El prestigioso arte rupestre de la Patagonia, cuya expresión más rica y conocida es la Cueva de las Manos en el norte de Santa Cruz. Expresión caracterizada por el predominio de estampados de manos o contorneadas con pintura. Estas obras poseen una antigüedad de 10.000 años.

En el centro y sur de la Patagonia, la expresión estética que predomina -en los aleros y en las cuevas de los cañadones-, es el desarrollo de estilo de escenas, con predominio de pintura de figuras del guanaco, realista primero para pasar a una segunda etapa donde las imágenes comienzan a ser crecientemente deformadas y de menor grado. También se puede encontrar pinturas de avestruces, otras especies de animales y del mismo hombre.

Con el desarrollo de la cultura que desembocaría en la de los tehuelches históricos, floreció en tiempos posteriores  (hace 2000 años aproximadamente), un tercer estilo, esta vez de grabados, elaborados preferentemente en farallones rocosos (bardas), y de difusión en toda la Patagonia, conocido como estilo de pisadas. Este ilustra motivos que representan o imitan rastros de animales y humanos, al lado de figuras geométricas.

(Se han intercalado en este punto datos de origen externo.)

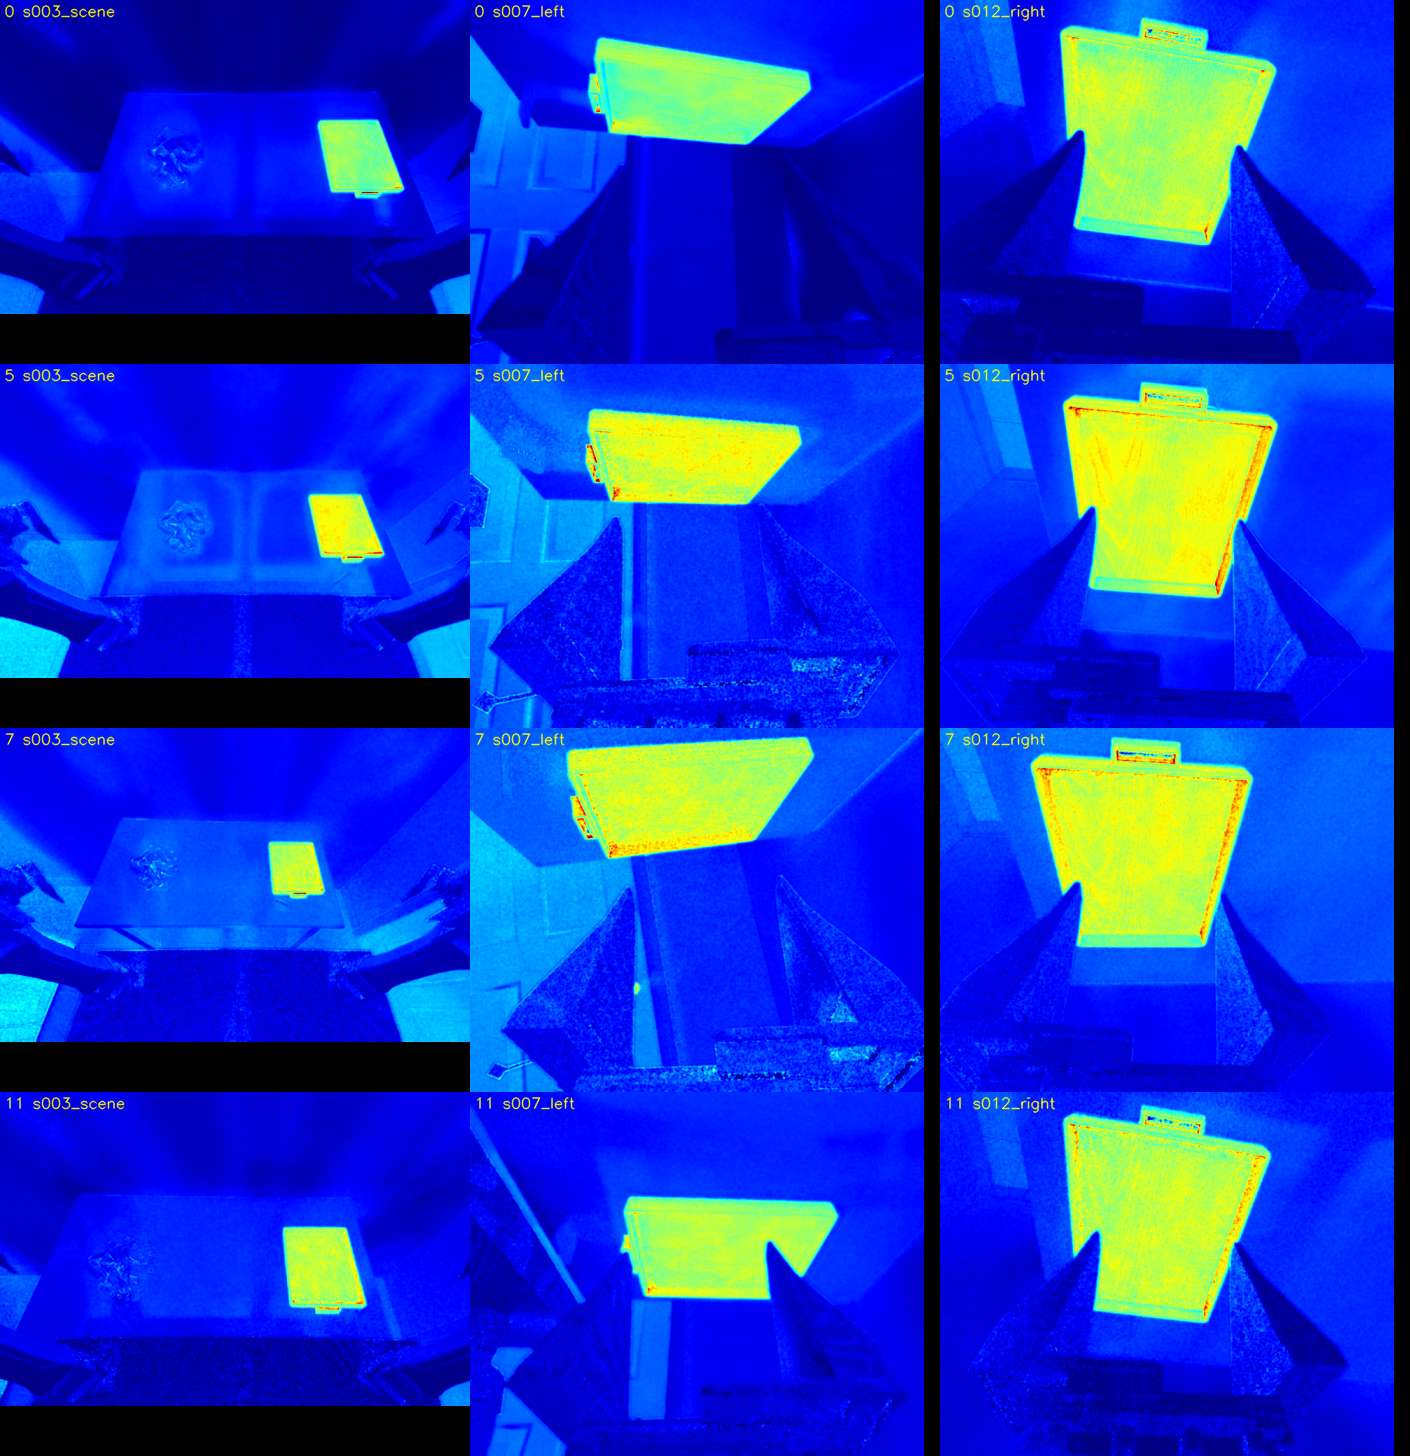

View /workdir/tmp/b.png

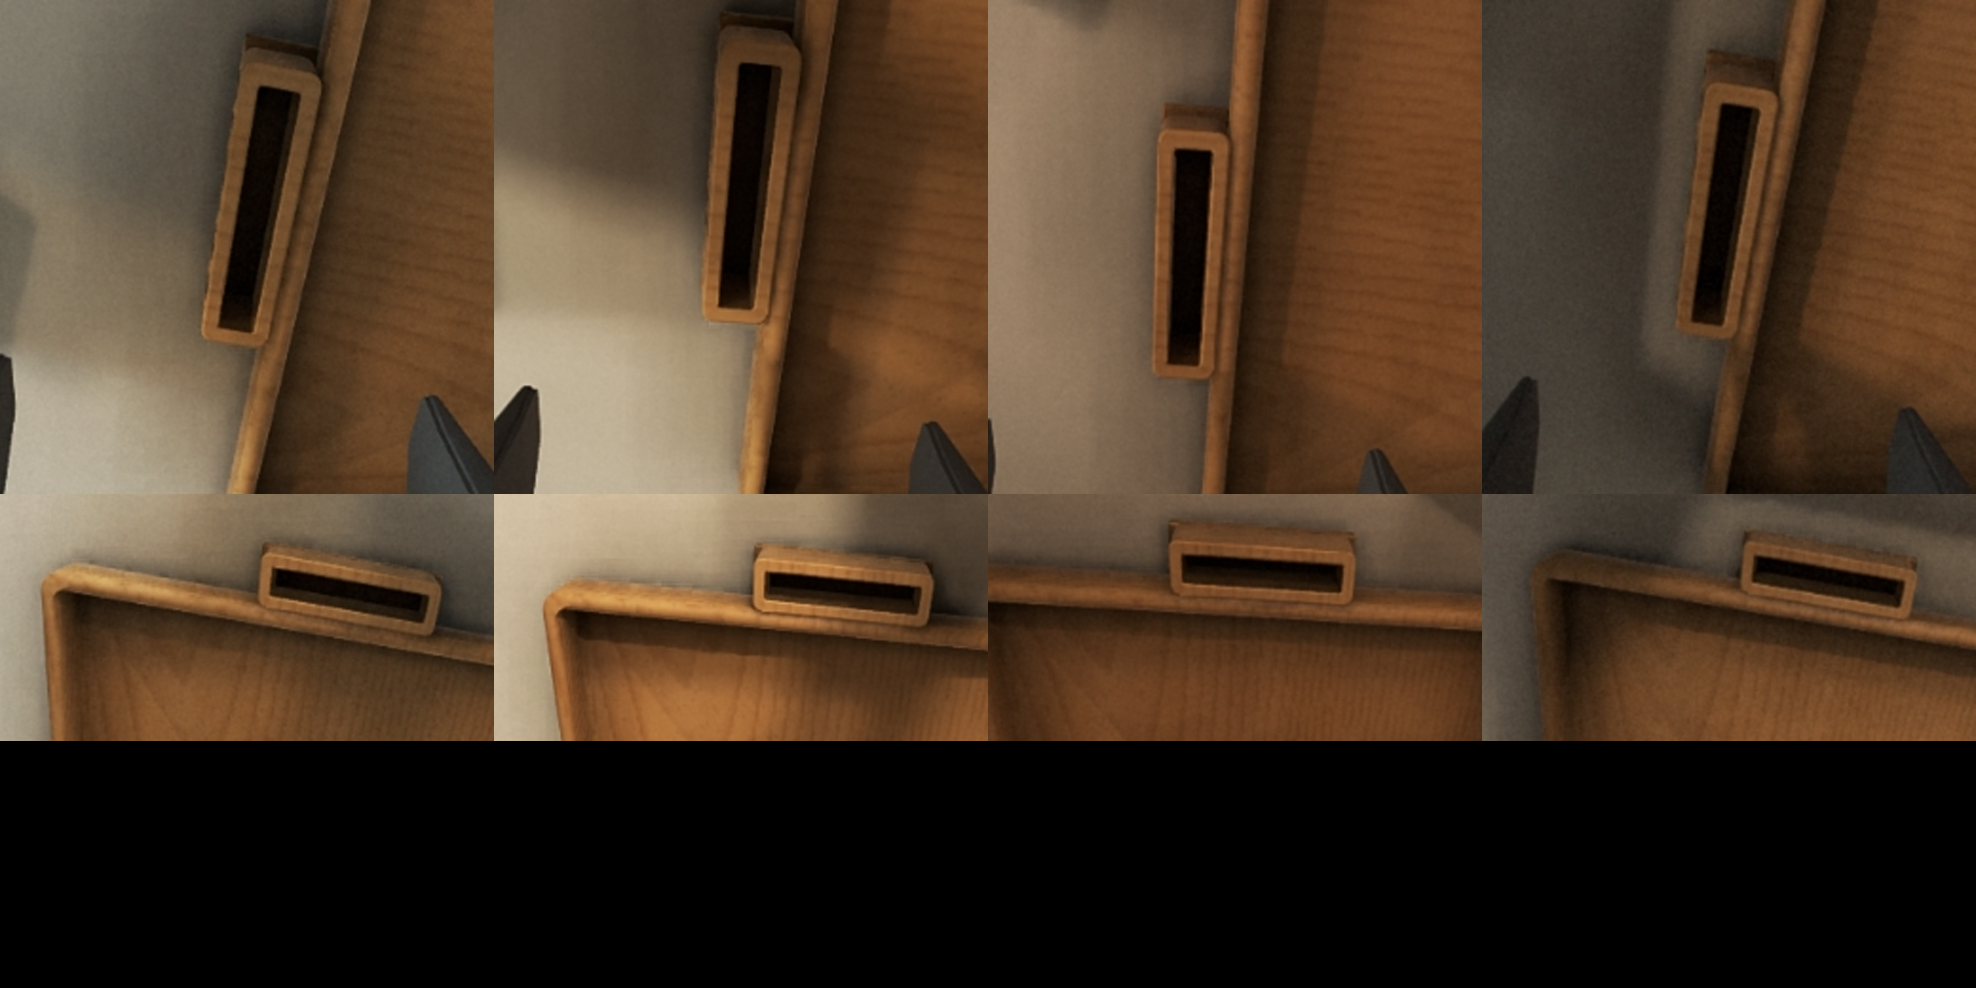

Especialistas afirman que algunas de estos motivos tipo laberinto, tienen relación con la idea del Más Allá, es decir, del bien, el mal y del paraíso.

Lo propio dicen del estilo de grecas (guardas), también panpatagónico, con formas geométricas rectilíneas pintadas, entre las que predominan los laberintos o sus derivados, tan tardío como para transitar hacia la época hispánica, pues en sus últimas manifestaciones, en el norte de la Patagonia, aparecen representados personajes a caballo. En muchos museos regionales es posible ver objetos líticos rituales, hachas y placas, con grabados que delatan dicho estilo.